On Jan. 20 this year, H.P. announced the resignations of four directors, two of whom had initially supported Mr. Hurd during board deliberations and resisted his immediate ouster, according to people with knowledge of the decision. Mr. Apotheker served on a committee that proposed the five new directors to replace them, prompting sharp criticism from the shareholder watchdog Institutional Shareholder Services, which said H.P. had violated its own rules in allowing its chief executive to play a role in choosing board members who are supposed to be independent. (H.P.’s chairman, Ray Lane, denied any violation of rules, and told Bloomberg News that the new board members “aren’t buddies of Apotheker,” adding that “because Léo and I know the industry, it would be hard to pick any name we don’t know.” An H.P. spokeswoman said that the company drew praise from many corporate governance experts for shaking up the board.)

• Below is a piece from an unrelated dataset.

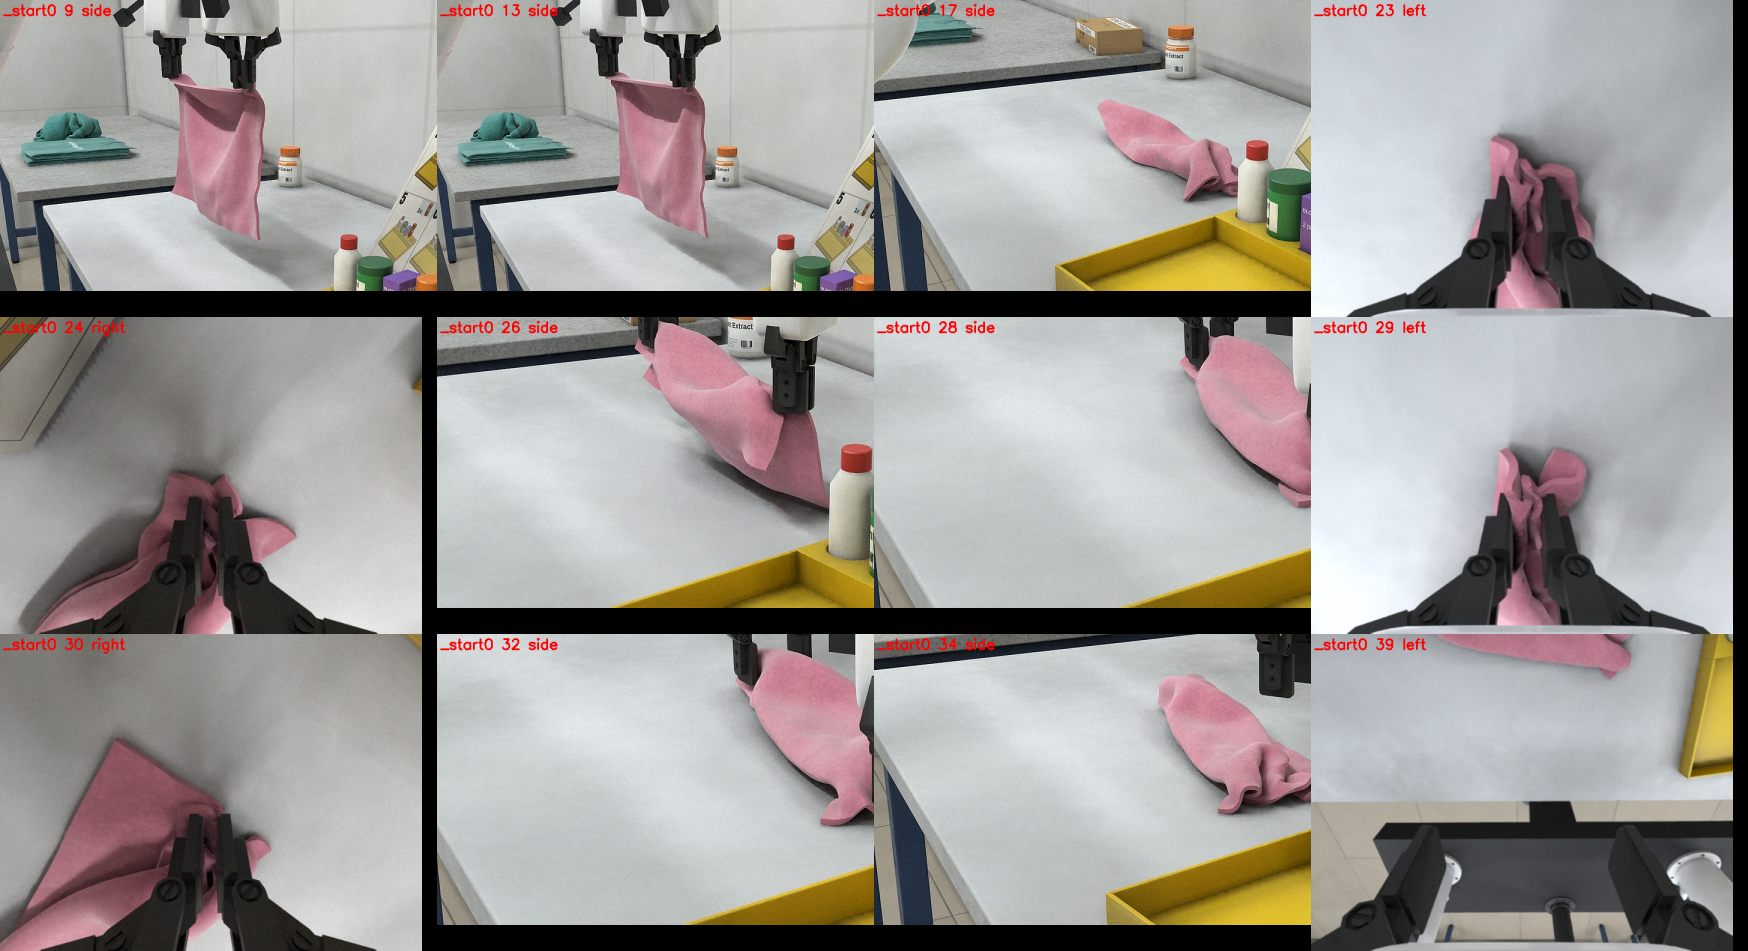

After taking time to study H.P.’s operations, Mr. Apotheker hosted a three-day conference, “HP Summit 2011,” beginning March 14 at the Yerba Buena Center for the Arts in San Francisco, a venue long associated with dazzling new product announcements from Apple. His presentation emphasized cloud computing and software, including WebOS, the highly regarded operating system H.P. gained when it acquired Palm Inc. under Mr. Hurd. Mr. Apotheker revealed that WebOS would be the future operating system in all the company’s computers and said that H.P. would be shipping 100 million devices using it. He said curiously little about H.P.’s vaunted printer or server divisions, which accounted for the bulk of the company’s profits.